Posted 12.22.2016 | by AMRA
Prostate cancer is the second most frequently diagnosed cancer in men, and one-fifth of those diagnosed go on to develop either metastatic or incurable progressive forms of the disease. Men with advanced prostate cancer have higher rates of depression, anxiety, PTSD, and suicide risk than the general population, and may be able to benefit from group treatments to reduce the psychological suffering associated with both the illness and the unintended effects of treatment.
Mindfulness-Based Cognitive Therapy (MBCT) has been shown to be an effective treatment for preventing relapse in recurrent depression, and Chambers et al. [Journal of Clinical Oncology] conducted a randomized, controlled study to see whether it could also be of benefit to advanced prostate cancer patients.

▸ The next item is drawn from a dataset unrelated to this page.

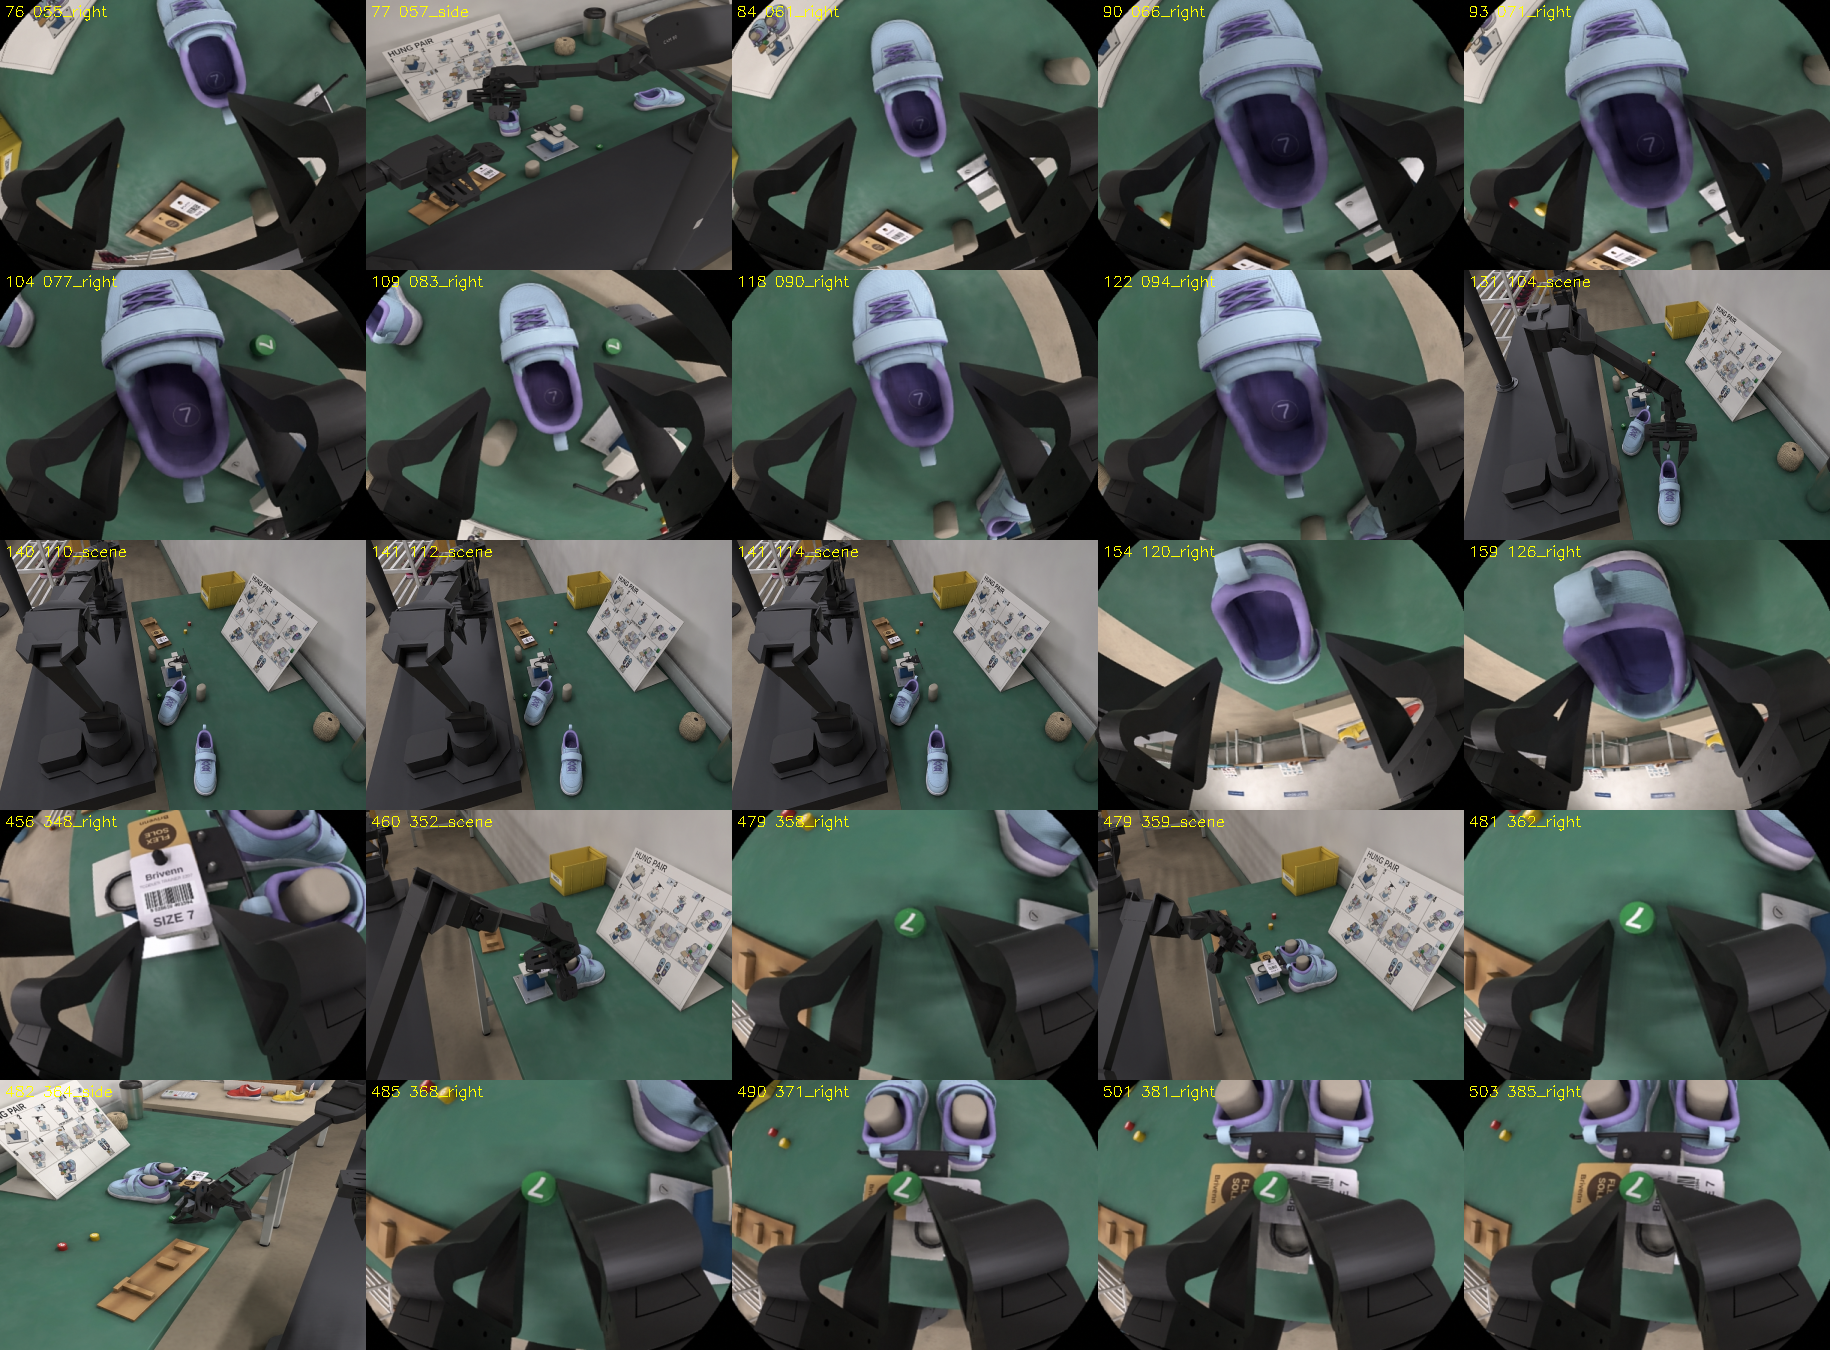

The researchers randomly assigned 189 Australian men (average age = 71 years) with advanced prostate cancer to either an 8-week MBCT group intervention delivered by teleconferencing, or a minimally enhanced treatment-as-usual condition. Teleconferencing allowed patients who lived in rural/remote areas or who were too ill to travel to participate.
MBCT telephone sessions were held once a week, lasted for 1.25 hours, included short 15-minute meditation periods, and encouraged daily home practice. The enhanced treatment-as-usual condition provided patients with a consumer guide to advanced prostate cancer, a relaxation CD, coping-with-cancer booklets, and similar information.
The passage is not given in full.